We watch... so you don't have to.

TeeVee Mailbag IX: Nine Times the Regular Mailbag!

Here at TeeVee, we like to think of ourselves as students on the human condition. Every day, when work is winding down here at TeeVee headquarters and we've finished screening the latest episode of The Pretender and we're done thinking up those clever references to Sheriff Lobo and Goodnight, Beantown, we hie ourselves hither down to the local watering hole to observe the human condition in all its wondrous forms. The beautiful young couple sitting by the pool table caught in the midst of a lover's tiff. The starry-eyed young waitress serving up drinks to a clientele of dead-eyed barflies, dreaming of a way out... out to fame and fortune and away from the cruel stench of whiskey and loneliness. The flaxen-haired young lass sitting at the opposite end of the bar, casually sipping her gin and tonic, totally unaware of our steady, lovelorn gaze as we dream of the unknowable heights of bliss we might scale were she just to...

We seemed to have wandered off topic.

The point is, we know people. We know their quirks, their hopes, their dreams, their special desires that they don't dare speak of, even to their closest friends.

And frankly, it's just about enough to make us sick.

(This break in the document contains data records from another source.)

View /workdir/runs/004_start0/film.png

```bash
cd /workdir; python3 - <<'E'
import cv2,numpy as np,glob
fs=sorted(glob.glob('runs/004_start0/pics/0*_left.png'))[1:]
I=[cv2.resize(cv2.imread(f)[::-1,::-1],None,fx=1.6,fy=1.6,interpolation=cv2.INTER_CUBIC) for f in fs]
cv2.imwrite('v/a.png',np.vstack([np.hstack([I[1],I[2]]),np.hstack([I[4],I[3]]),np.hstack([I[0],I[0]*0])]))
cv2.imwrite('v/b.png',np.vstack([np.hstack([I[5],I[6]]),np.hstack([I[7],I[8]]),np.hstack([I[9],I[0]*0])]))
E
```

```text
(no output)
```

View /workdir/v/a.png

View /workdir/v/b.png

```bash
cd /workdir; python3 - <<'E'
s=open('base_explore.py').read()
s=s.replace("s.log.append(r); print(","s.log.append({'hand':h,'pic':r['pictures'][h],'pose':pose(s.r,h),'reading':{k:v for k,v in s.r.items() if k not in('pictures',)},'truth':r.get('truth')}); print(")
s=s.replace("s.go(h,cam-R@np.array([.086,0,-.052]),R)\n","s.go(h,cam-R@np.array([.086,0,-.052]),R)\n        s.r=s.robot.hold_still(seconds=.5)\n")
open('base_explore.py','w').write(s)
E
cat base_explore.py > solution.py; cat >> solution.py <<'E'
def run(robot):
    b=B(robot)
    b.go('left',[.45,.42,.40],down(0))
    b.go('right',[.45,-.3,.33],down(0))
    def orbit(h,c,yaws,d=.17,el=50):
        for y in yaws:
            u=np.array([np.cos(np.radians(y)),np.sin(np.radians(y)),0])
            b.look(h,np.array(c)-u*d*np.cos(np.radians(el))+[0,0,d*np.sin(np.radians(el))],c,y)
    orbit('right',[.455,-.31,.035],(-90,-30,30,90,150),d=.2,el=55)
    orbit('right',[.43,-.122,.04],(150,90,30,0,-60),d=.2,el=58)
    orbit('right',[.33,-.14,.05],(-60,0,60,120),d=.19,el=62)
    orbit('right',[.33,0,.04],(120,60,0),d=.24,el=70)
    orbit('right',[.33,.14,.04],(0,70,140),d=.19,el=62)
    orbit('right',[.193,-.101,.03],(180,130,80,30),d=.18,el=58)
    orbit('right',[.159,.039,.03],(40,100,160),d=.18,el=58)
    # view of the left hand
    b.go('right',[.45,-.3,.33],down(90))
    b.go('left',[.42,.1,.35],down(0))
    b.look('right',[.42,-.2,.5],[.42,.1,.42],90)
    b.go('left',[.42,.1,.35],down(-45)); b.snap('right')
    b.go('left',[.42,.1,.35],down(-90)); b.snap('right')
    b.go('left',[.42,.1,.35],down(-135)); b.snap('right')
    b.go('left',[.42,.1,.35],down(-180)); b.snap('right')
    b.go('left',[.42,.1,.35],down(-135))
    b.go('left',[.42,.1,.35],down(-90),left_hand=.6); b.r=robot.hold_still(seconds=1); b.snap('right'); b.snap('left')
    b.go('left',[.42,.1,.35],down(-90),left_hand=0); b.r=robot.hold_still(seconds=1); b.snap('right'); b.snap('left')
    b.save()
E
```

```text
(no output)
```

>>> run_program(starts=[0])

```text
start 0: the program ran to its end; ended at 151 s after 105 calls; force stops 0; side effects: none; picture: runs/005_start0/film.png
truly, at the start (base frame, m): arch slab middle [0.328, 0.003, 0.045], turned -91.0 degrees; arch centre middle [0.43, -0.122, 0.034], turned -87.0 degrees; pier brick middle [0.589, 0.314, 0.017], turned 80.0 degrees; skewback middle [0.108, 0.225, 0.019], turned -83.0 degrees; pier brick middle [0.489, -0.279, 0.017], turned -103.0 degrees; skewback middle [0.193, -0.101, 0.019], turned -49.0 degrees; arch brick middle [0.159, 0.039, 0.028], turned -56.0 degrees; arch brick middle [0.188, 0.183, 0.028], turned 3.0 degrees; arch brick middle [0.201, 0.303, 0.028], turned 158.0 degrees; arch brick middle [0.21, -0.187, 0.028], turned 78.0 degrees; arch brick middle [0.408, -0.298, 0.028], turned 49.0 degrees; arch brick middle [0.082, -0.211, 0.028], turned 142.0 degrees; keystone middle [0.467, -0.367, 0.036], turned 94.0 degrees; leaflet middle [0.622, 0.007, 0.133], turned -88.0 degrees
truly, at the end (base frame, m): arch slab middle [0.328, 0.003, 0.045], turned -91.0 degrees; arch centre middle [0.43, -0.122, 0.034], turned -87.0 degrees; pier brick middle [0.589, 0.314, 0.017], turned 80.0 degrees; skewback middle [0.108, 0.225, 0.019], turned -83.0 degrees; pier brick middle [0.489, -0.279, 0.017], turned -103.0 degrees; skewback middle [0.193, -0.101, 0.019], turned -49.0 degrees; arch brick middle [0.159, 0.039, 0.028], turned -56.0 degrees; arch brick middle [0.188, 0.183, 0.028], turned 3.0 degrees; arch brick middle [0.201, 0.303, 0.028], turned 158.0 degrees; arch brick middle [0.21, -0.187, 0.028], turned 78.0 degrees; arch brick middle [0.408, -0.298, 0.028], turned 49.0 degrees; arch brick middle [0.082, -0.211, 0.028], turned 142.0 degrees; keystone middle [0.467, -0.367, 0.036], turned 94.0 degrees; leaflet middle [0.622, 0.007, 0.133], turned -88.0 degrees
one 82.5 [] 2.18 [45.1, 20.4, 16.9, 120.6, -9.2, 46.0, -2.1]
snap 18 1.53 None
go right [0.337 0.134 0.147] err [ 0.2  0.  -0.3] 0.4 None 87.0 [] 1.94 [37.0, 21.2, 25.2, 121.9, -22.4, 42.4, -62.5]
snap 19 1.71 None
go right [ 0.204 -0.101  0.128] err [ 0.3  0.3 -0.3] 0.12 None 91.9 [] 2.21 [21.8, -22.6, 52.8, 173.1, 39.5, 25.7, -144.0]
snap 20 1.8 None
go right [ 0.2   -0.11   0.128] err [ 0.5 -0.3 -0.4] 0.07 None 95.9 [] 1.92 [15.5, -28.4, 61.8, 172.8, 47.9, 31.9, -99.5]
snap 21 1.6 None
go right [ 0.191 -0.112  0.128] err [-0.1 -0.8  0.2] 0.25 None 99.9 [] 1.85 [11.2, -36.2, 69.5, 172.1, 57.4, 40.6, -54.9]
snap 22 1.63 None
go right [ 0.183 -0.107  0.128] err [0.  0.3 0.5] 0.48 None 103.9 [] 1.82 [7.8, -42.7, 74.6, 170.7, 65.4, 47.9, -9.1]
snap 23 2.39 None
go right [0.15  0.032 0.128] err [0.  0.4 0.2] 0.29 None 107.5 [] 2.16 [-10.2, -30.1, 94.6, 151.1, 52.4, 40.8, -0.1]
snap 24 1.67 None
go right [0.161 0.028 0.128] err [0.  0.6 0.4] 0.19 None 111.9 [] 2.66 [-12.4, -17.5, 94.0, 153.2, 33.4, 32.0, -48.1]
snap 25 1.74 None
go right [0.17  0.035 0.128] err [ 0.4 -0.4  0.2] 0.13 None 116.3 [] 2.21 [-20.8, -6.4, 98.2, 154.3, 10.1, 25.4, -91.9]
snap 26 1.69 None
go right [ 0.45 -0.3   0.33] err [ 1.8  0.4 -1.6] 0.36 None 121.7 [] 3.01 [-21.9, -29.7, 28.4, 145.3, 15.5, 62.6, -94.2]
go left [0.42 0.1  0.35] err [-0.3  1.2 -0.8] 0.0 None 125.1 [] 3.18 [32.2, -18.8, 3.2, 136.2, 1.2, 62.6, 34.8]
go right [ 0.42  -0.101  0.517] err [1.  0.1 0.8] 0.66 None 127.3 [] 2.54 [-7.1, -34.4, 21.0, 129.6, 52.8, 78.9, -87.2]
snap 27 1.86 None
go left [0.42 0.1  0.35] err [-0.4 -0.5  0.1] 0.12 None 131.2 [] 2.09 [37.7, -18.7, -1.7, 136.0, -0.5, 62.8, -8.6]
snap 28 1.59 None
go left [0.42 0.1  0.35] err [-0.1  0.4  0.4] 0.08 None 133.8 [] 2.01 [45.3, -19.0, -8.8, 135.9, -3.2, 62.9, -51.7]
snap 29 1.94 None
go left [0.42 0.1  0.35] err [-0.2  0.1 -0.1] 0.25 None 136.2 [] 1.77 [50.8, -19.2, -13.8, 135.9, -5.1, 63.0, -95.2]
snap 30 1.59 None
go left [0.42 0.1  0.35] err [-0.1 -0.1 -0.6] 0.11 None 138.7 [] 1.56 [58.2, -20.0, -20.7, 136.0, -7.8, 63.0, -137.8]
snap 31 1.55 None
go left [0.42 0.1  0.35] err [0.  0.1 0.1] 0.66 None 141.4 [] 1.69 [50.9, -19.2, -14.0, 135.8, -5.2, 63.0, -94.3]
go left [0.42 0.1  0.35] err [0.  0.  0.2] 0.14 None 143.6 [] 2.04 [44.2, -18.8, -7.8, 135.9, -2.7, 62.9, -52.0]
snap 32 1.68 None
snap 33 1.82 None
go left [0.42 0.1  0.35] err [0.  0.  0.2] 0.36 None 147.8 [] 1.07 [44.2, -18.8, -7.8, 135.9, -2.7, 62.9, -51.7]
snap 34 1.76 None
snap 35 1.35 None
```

Take mankind's strange obsession with the rich and famous. The average Joe and run-of-the-mill Jane may be perfectly solid citizens with good heads on their respective shoulders and a list of accomplishments that would do any mother proud. But even the most logical among us can fall into the trap of celebrity worship, turning a seemingly harmless respect for an actor's work into an unhealthy obsession that can fly in the face of logical, natural law and several anti-stalking ordinances. And when that happens, the results aren't pretty.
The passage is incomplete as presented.